O primeiro Dune realizado por Villeneuve foi um filme interessante, ainda que inferior ao fantástico Blade Runner 2049. A fotografia, o desenvolvimento de personagem, o mistério e um argumento pesado, recheado de reviravoltas, com vilões majestosos e implacáveis, fizeram dele um filme que conseguiu sobreviver à monotonia da sua estética imagética e sonora, bem como à sua duração, mas que não o impediu de ser também um enorme pastelão, ainda que saboroso. Em Dune: Part Two a expectativa subiu, uma vez que, despachada a primeira parte, “agora é que vai ser”. As reações vindas dos Estados Unidos davam conta de se ter atingido o clímax do cinema de ficção científica, que se teria esgotado até o potencial que o cinema poderia oferecer, tal era a majestosidade desta obra-prima. Mas será assim? Não, e provavelmente algo de errado se passa na percepção moderna do cinema comercial de autor (se é que se pode usar esta expressão), como é o de Villeneuve.
Esta sequela de Dune traz de volta consigo todos os problemas de ritmo que o primeiro filme tinha, agravando-os. A tensão e o mistério associados ao primeiro capítulo, com os seus plot twists, desaparece em Part Two para dar lugar a algo mais pausado mas ausente de conteúdo. Villeneuve foca a primeira parte do filme nos Fremen, o povo que habita Arrakis, o planeta desértico, a quem Paul Atreides, nosso herói profético interpretado por Chalamet, se junta.

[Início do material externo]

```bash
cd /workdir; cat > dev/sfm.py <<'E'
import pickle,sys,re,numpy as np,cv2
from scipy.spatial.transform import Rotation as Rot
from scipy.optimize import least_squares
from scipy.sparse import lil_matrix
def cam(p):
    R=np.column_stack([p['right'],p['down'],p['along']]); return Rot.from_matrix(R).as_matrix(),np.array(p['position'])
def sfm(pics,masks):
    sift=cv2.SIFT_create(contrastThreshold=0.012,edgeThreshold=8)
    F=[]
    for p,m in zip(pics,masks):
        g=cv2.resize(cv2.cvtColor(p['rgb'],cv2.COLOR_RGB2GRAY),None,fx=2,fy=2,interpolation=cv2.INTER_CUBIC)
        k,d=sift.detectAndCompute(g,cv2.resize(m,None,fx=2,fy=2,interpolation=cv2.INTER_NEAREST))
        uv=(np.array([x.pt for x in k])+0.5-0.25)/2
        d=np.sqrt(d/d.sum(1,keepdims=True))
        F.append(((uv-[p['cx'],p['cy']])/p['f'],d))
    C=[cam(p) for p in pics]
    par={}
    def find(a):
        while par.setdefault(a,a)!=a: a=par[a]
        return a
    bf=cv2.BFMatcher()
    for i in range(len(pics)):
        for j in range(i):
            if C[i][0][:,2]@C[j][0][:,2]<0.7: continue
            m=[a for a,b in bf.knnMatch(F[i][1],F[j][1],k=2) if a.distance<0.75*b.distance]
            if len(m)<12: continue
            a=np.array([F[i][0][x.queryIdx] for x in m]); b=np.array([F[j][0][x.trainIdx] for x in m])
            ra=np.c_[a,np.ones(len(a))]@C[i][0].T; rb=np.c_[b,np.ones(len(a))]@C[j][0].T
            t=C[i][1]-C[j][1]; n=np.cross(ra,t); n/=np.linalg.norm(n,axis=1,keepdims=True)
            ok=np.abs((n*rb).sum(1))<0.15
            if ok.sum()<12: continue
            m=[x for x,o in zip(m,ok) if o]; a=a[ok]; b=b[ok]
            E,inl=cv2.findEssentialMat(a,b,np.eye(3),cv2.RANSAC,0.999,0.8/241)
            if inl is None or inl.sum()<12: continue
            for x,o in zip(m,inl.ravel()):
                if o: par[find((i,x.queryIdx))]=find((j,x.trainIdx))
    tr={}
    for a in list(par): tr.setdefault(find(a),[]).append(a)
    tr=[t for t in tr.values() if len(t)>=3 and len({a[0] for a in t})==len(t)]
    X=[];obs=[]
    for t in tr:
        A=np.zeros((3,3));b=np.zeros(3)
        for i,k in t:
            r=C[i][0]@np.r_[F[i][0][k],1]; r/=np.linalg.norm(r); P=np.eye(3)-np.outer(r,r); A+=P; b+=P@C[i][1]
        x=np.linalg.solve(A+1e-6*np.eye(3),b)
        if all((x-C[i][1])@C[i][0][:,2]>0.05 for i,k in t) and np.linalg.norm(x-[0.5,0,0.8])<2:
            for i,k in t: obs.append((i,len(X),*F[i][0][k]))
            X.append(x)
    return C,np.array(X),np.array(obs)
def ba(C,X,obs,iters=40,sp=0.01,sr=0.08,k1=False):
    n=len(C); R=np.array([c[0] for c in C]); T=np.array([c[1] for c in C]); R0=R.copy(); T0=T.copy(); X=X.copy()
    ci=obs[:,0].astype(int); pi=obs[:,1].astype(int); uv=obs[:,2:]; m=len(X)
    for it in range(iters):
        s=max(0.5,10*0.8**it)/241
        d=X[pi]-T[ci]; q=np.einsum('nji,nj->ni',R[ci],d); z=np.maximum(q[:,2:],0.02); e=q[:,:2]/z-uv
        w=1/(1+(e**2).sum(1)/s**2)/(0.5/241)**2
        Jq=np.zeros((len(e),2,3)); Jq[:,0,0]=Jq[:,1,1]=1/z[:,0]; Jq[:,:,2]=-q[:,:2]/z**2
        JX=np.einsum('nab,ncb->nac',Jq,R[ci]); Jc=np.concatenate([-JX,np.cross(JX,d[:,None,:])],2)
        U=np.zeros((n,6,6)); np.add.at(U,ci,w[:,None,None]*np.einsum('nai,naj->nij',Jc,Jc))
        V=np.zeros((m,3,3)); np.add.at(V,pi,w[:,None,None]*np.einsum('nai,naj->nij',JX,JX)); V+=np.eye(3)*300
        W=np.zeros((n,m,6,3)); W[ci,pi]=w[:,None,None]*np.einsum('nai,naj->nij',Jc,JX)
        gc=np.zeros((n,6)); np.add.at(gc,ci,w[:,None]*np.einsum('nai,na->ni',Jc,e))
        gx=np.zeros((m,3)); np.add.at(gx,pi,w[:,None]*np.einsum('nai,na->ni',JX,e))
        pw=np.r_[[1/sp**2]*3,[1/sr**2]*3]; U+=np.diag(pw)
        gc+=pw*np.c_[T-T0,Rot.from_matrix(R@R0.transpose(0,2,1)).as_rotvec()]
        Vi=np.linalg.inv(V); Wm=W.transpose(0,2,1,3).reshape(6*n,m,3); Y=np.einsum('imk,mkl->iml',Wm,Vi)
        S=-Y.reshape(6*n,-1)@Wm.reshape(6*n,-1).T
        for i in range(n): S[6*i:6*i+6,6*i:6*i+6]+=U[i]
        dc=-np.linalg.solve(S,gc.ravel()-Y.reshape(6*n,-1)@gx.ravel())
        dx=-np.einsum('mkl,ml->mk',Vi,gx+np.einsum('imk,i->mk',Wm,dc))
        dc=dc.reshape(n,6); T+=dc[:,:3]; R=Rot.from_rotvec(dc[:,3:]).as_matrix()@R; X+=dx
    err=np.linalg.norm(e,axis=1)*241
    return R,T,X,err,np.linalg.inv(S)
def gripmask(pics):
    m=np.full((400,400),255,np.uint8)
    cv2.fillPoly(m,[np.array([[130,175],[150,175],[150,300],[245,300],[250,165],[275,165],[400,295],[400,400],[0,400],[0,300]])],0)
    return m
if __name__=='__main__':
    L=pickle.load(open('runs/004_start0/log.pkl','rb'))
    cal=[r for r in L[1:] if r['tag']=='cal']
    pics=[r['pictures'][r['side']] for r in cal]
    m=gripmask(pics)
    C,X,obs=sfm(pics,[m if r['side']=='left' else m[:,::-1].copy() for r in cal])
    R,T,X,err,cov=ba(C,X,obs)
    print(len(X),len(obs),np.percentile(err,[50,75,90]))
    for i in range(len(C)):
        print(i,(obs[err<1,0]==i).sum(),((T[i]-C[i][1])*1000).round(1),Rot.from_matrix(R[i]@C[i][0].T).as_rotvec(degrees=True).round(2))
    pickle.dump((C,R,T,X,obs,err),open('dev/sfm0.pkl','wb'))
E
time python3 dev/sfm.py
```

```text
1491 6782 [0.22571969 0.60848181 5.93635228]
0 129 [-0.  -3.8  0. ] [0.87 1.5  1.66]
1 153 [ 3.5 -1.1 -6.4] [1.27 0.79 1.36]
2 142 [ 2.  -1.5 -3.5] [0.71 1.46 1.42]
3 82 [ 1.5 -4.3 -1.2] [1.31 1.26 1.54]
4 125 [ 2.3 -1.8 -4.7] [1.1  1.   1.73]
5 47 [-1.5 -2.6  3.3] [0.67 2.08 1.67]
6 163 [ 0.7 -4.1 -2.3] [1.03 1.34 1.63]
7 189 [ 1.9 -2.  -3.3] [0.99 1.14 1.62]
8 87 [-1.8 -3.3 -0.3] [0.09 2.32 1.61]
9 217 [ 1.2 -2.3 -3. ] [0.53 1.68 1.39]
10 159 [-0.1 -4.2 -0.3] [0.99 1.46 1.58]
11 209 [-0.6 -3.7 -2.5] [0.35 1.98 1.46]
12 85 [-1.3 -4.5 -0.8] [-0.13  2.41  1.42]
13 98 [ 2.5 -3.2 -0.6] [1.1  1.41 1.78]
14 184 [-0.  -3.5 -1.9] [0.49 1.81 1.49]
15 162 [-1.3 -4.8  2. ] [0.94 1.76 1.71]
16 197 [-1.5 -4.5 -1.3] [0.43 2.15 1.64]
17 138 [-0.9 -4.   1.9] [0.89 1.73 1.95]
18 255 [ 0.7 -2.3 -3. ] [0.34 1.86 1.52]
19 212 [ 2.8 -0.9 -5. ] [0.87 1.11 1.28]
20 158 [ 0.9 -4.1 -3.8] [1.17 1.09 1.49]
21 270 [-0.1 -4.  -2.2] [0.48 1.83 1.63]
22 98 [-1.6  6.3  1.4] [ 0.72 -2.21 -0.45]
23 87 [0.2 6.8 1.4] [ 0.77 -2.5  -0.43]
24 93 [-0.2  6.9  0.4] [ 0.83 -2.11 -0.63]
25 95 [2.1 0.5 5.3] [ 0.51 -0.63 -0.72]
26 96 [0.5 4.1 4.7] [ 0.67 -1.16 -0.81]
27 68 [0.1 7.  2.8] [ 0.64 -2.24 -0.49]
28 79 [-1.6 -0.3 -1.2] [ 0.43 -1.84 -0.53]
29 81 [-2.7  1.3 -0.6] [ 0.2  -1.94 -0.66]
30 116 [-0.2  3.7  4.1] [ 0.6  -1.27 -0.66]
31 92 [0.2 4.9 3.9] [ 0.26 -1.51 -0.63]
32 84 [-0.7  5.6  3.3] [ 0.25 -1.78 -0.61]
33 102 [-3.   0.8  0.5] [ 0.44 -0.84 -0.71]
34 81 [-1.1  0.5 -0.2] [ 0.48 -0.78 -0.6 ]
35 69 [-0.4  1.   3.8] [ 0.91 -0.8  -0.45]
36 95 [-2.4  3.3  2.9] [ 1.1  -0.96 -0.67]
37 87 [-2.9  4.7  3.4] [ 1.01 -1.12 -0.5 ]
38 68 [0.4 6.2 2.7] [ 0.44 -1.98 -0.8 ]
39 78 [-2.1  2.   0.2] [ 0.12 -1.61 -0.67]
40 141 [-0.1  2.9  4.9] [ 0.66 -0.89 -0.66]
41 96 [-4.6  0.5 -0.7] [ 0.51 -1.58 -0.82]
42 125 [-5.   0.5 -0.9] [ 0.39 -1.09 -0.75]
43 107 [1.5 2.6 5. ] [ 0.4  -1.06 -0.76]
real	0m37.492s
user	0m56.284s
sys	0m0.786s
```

O desenvolvimento de personagem, em geral, é praticamente inexistente, com Villeneuve a filmar o tudo e o nada, numa série de sequências vazias e aborrecidas neste filme longo em duração mas curto em conteúdo, procurando explorar uma história de amor partindo de uma química inexistente entre Chalamet e Zendaya. Todo o cast de Dune: Part Two parece estar fora de contexto, seja por ineptidão dos seus intérpretes, seja por inabilidade na forma como as personagens são transpostas para o ecrã.
Temos uma Zendaya francamente má, com pouco ou nenhum carisma, e um Chalamet não muito melhor em regime de auto-consumo da imagem que criou fora do cinema. Juntos conseguem transpor para a tela o desenvolvimento de um romance desconfortável e aborrecido, um plot point que teria que acontecer de forma aparentemente obrigatória, mas sem qualquer sustentação. Depois temos a chegada de Austin Butler, sobrinho do Barão dos Harkonnen, apelidado pelas personagens de psicopata maléfico, mas que em tela nunca deixa transparecer a sua psicopatia a não ser pela forma como sorri e olha para cima. Não basta. Num filme que se assume pesado, e que tem nos misteriosos Harkonnen o seu principal trunfo (de longe mais complexos e interessantes que os Fremen, tal é a sua carga misteriosa), a personagem de Butler fica pela rama. Ainda assim é capaz de proporcionar um dos dois bons momentos do filme, a preto e branco, no planeta natal dos Harkonnen. E o que dizer de Javier Bardem e Josh Brolin, dois grandes actores consagrados reduzidos a um comic relief despropositado que caberia bem num Star Wars mas que em Dune, tão sério e importante, não conseguem encaixar. Bardem é especialmente sacrificado. Sobra o bom esforço de interpretação de Rebecca Ferguson, a mãe, numa personagem igualmente mal desenvolvida. No fundo este é o grande calcanhar de Aquiles de Dune: Part Two. Um filme de quase 3 horas onde as personagens se caracterizam pelos adjectivos que lhes são atribuídos por outras personagens e não pelo desenvolvimento que vemos desenrolar no ecrã. Não basta chamar actores famosos para fazer um filme importante.
Posto isto, o que resta de Dune é a sua componente visual, bem conseguida sim, mas que ainda assim deixa a desejar. Os belos planos paisagísticos (ainda que repetitivos) captados por Villeneuve são curtos em duração, num malabarismo entre cenário e personagem que acaba por não ser coisa nenhuma. As cenas de grande escala são boas, mas invariavelmente inferiores ao que já vimos antes em tantas produções de Ridley Scott ou em Lord of the Rings, até mesmo em Game of Thrones. Os momentos mais fortes serão certamente os instantes finais, mais cinéticos, mas minados por novas reviravoltas novamente não sustentadas pelo desenvolvimento de personagem, para um final repentino que fica em aberto. Esse será o outro grande ponto de discussão de Dune, a sua estrutura seriada, a incapacidade de Villeneuve em fazer funcionar os seus “episódios” de forma individual que acaba por deixar o virtuoso realizador na corda bamba entre a liberdade autoral e as obrigações comerciais.